Even offshore, tin mining in Indonesia is a dangerous and largely artisanal affair. Small vessels sail into deep water to pump a slurry of sand and ore onto the deck, where the tin ore is sorted from the sand by hand. But that may soon change. PT Timah has invested in larger bucket wheel dredgers that can process more sand, faster.
Offshore mining for tin ore may put local fisheries at risk, produce massive plumes, and place workers in unsafe and possibly deadly conditions. Currently, the Friends of The Earth, an environmental NGO who, along with other NGOs, successfully sued Royal Dutch Shell, forcing the oil giant to commit to reduce its emissions by 45% by 2030, have begun pushing smartphone companies to change their tin supply lines or demand improvements to Indonesian tin production. One of the few communities in Bangka that has successfully avoided tin mining thus far, now faces the threat of offshore tin mining in their traditional fishing grounds.
While traditional mining still bears the scars of several centuries of colonialism and environmental exploitation, deep-sea mining has the rare potential for a clean slate.
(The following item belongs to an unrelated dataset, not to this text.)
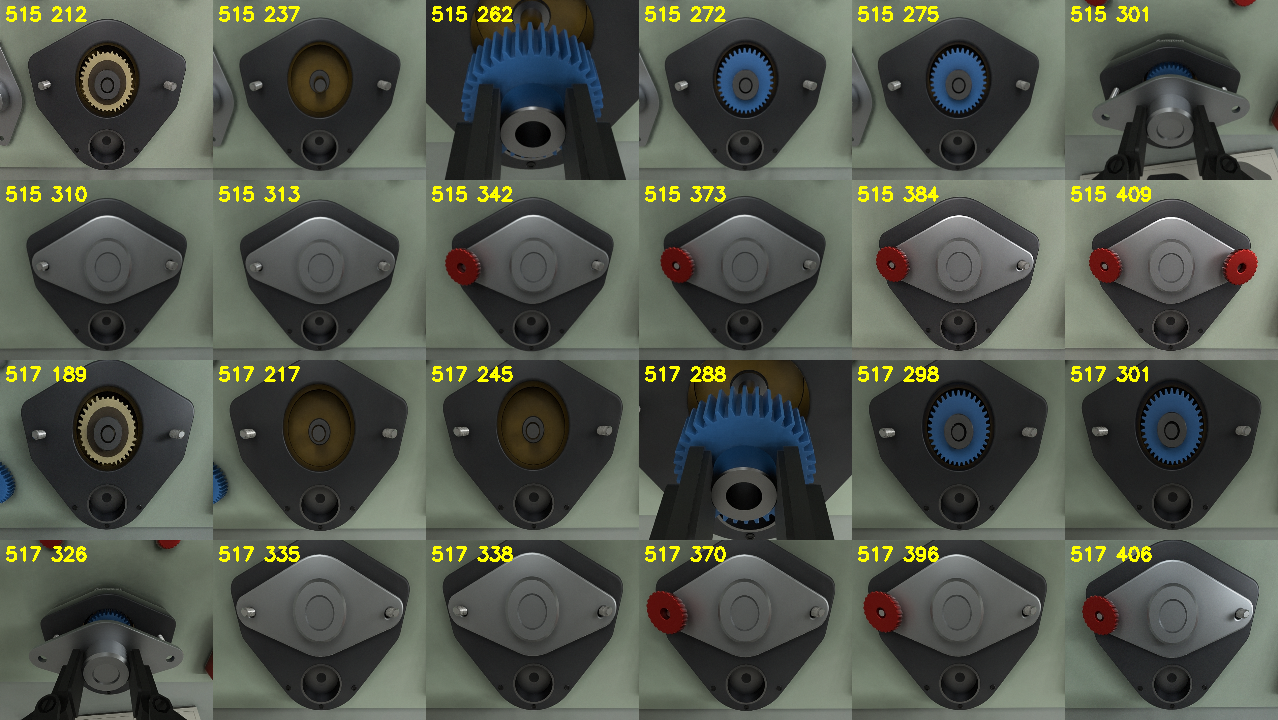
Its position as a support industry for renewable energy development lends credibility to corporate claims that deep-sea mining could result in a net positive impact for the global environment. But that reputation, and that potential legacy, hinges on the next few years, the finalized mining code, and, ultimately, how closely mining contractors adhere to the promise of environmentally responsible exploitation of the deep seafloor once commercial production begins. Learning from the missteps of its shallow water counterparts can help guide the industry in a more sustainable direction.